Da waren zwei depressive Episoden, die mir zusammengenommen ungefähr vier Monate des Jahres geraubt haben. Habe ich schon genug drüber in den sozialen Medien geschrieben, muss nicht nochmal sein. Irgendwann schreibe ich vielleicht mal darüber, wie man sich selbst im Auge behält, wenn man zu Depression und Angstsymptomatik neigt, aber nicht heute.

Da ist der erste Fall meines Meisterdetektivs Skarabäus Lampe, “Das Strahlen des Herrn Helios”, erschienen, aber Interesse und Buchkäufe blieben weit hinter meinen Erwartungen zurück, so dass ich vor allem finanzielle Sorgen empfinde, wenig Freude.

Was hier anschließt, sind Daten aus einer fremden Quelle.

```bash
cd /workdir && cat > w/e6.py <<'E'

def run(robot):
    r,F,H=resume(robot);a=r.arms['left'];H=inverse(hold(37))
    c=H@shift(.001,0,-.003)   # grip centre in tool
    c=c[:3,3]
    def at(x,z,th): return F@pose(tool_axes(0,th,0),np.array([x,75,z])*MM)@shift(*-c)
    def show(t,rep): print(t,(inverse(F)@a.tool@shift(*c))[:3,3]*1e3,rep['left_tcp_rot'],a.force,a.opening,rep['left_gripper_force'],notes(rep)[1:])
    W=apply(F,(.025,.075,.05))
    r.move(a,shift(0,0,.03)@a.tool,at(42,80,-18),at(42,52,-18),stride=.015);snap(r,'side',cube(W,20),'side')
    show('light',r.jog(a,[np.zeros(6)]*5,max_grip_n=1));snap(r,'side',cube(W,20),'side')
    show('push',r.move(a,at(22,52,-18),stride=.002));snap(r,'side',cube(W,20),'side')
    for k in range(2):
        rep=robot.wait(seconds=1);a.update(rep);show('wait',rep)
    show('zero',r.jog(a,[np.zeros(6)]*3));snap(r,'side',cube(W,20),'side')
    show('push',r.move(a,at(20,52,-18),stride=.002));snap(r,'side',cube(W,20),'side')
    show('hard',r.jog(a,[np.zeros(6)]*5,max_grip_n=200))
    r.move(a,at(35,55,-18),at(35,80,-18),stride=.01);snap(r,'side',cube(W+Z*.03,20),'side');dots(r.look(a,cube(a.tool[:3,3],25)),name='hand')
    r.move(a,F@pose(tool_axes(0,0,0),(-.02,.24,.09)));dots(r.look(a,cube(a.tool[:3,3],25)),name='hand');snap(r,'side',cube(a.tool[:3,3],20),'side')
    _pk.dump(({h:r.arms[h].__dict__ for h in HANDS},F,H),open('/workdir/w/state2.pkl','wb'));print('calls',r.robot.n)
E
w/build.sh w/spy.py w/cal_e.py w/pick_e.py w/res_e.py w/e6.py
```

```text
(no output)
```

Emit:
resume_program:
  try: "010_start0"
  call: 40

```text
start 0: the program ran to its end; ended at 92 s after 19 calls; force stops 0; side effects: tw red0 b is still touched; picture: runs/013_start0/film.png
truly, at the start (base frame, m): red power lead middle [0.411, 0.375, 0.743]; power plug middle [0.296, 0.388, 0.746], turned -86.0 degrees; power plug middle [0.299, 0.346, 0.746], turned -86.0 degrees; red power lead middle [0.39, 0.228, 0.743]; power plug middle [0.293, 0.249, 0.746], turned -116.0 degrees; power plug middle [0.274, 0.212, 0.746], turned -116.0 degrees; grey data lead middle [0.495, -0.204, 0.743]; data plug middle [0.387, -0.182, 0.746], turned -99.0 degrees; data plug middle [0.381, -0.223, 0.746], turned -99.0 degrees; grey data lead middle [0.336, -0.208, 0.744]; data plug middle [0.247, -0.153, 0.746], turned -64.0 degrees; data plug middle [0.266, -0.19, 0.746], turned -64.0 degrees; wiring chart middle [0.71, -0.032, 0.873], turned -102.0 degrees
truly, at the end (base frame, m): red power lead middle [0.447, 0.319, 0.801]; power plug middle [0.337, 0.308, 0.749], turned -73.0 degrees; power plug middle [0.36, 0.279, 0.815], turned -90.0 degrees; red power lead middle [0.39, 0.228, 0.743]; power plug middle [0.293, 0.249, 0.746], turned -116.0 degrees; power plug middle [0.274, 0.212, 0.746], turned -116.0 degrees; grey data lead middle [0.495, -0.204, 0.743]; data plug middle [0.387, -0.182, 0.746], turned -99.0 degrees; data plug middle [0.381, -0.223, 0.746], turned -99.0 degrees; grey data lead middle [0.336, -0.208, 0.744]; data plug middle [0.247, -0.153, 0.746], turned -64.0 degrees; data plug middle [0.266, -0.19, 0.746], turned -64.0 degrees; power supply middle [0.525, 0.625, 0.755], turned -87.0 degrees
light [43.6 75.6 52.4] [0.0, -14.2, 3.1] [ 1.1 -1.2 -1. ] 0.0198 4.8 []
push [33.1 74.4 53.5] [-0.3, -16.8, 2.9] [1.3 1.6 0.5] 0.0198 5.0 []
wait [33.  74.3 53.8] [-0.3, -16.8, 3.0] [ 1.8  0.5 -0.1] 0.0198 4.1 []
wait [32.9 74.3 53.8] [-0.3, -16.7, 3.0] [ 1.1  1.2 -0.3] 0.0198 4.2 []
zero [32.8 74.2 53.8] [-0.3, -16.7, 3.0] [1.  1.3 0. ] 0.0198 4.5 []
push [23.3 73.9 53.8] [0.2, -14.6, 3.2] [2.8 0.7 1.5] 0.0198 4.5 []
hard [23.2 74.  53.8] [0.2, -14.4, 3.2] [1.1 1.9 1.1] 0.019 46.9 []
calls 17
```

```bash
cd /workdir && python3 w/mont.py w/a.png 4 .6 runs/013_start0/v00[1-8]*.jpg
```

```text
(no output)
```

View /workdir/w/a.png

Irgendwann schreibe ich vielleicht mal darüber, wie falsch der Eindruck ist, dass jemand, der ein Buch schreibt, irgendwie berühmt und damit wohlhabend ist, aber nicht heute.

Da hat mein geliebter Kater Bärli vor vier Tagen sehr überraschend die niederschmetternde Diagnose “Hochgradiges rechtsseitiges Herzversagen” bekommen und ich habe drei Abende nur geweint, weil ich das Gefühl hatte, mich in Tagesfrist von ihm verabschieden zu müssen. Aber das Sammelsurium von Medikamenten, das er seitdem bekommt, scheint tatsächlich etwas zu tun, denn seit Donnerstag geht es ihm sichtlich besser. Irgendwann schreibe ich vielleicht darüber, wie dieser kleine Plüschbär mein Seelenverwandter ist und er bekommt den Nachruf, der seiner würdig ist, aber nicht heute.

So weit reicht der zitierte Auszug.